The CFPB is casting a critical eye on overdraft fees charged by banks — despite facing an uncertain future in the Trump administration.
The Dodd-Frank-enabled consumer protection group has long been making noises about limiting the fees banks can charge consumers for overdrawing their accounts — and now it seems it will drop a new set of governing rules later this year.
Consumer advocates have long noted that overdraft fees have quietly become a surging source of income for banks. Some observers said that revenue from overdraft fees now outpaces that from pawn shops, payday lenders and tax-refund anticipation checks put together. These advocates argued that banks have essentially found new ways to make consumers foot the bill in the face of profit-dropping low interest rates.
“[Overdrafts] allow customers to spend money they don’t have — then punish them for it,” noted Josh Reich, cofounder and CEO of Simple, an online bank based in Portland, Ore. The seven-year-old bank has never allowed account balances to go below zero and never will.
“Big banks are preying on people when they need financial help the most,” he claimed.
And some big banks have made some pretty big bucks on overdrafts.

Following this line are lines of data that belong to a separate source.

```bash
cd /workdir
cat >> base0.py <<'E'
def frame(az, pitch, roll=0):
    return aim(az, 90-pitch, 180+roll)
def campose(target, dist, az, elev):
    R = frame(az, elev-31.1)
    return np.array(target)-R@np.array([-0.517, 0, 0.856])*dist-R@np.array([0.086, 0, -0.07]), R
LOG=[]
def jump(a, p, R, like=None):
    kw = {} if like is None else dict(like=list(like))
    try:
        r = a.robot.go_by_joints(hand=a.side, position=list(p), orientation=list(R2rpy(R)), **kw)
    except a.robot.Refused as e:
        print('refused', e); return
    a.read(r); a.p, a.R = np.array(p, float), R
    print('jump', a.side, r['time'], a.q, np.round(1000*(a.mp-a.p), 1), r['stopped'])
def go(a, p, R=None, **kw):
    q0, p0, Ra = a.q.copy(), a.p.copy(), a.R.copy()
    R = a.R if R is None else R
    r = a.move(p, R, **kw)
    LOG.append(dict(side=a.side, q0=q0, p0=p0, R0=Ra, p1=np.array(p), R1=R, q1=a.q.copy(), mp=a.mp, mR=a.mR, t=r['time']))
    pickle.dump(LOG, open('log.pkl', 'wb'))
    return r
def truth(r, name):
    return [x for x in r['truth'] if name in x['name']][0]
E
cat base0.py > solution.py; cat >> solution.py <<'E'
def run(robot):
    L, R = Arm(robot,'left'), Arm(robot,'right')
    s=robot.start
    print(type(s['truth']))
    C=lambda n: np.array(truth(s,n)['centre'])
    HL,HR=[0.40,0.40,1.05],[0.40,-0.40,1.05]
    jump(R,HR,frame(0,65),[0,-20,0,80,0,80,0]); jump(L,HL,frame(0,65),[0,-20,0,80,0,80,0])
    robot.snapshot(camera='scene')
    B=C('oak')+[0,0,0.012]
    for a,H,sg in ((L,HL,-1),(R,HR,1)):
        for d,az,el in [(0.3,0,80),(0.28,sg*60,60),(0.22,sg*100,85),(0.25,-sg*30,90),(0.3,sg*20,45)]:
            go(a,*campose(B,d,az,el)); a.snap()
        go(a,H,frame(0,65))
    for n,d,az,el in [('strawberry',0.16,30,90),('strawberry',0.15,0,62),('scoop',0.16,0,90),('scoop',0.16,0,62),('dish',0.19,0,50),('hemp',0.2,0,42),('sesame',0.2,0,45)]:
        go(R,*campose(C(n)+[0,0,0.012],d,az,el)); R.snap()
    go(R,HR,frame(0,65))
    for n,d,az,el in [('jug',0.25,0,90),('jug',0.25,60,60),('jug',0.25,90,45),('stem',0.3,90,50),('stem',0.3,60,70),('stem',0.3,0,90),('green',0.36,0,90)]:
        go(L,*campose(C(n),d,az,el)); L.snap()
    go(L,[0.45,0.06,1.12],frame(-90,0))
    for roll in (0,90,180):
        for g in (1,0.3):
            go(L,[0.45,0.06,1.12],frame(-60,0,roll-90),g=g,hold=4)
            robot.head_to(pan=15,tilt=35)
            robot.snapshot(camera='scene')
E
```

Wells Fargo, for example, increased income from overdraft charges at more than five times the rate of its U.S. bank peers in the third quarter. And most large banks have seen overdraft revenue on the incline in recent years; charges for overdrafts amounted to $3.02 billion between July and September, up 2.4 percent since the same period last year, according to data out of FIG Partners of Atlanta.
By comparison, overdraft income at Wells was up 7.5 percent in the third quarter from a year earlier, while the other four banks making up the top five (JPMorgan Chase, Bank of America, TD Bank and US Bank) collectively saw increases in the 1.3 percent range.
Kris Dahl, a spokesperson for San Francisco-based Wells, said that Wells’ $35 overdraft fee has not changed in five years — and exists to “cover the costs associated with this service, to discourage reliance on overdrafts and to mitigate the financial risk the bank assumes when extending additional funds.”
Nick Bourke, a research director at The Pew Charitable Trusts, noted that under current regulatory rules, consumers are losing a week of pay to overdraft fees per year.
“There is a better way to do this,” he said.
However, David Pommerehn, associate general counsel for the Consumer Bankers Association lobby, noted that at present there is not a better way to do this — as the rise in overdrafting reflects consumers making heavier use of debit cards as opposed to cash and the fact that consumers simply lack options when they are struggling.
He cited a 2013 move by the Federal Deposit Insurance Corporation and the Office of the Comptroller of the Currency to tighten rules on banks offering small-dollar loans known as deposit advances — a ruling that was intended to protect consumers but that actually cut off their access to emergency funds.
“We view overdrafts as a consumer choice,” he said. “In this market, there are very few opportunities for many consumers to obtain the short-term liquidity they need.”
Plus, it remains a question mark whether the CFPB will have the power to punch it once did during the Trump administration — given the incoming president’s open and stated contempt for both the agency and the legislation that enables it, Dodd-Frank. Some are anticipating that the consumer protection agency could soon see some big changes that will “diminish meaningfully” its ability to enforce its will against big banks and their products, according to Isaac Boltansky, an analyst at Compass Point in Washington, D.C.
Still, CFPB boosters remain hopeful and encourage the agency to carry on much as it has, for as long as it can.
“This is a shadow payday lending program by the banks, dressed up in a different name,” Mike Calhoun, president of the Center for Responsible Lending, based in Durham, N.C., claimed. He further noted regulatory action is “long, long overdue.”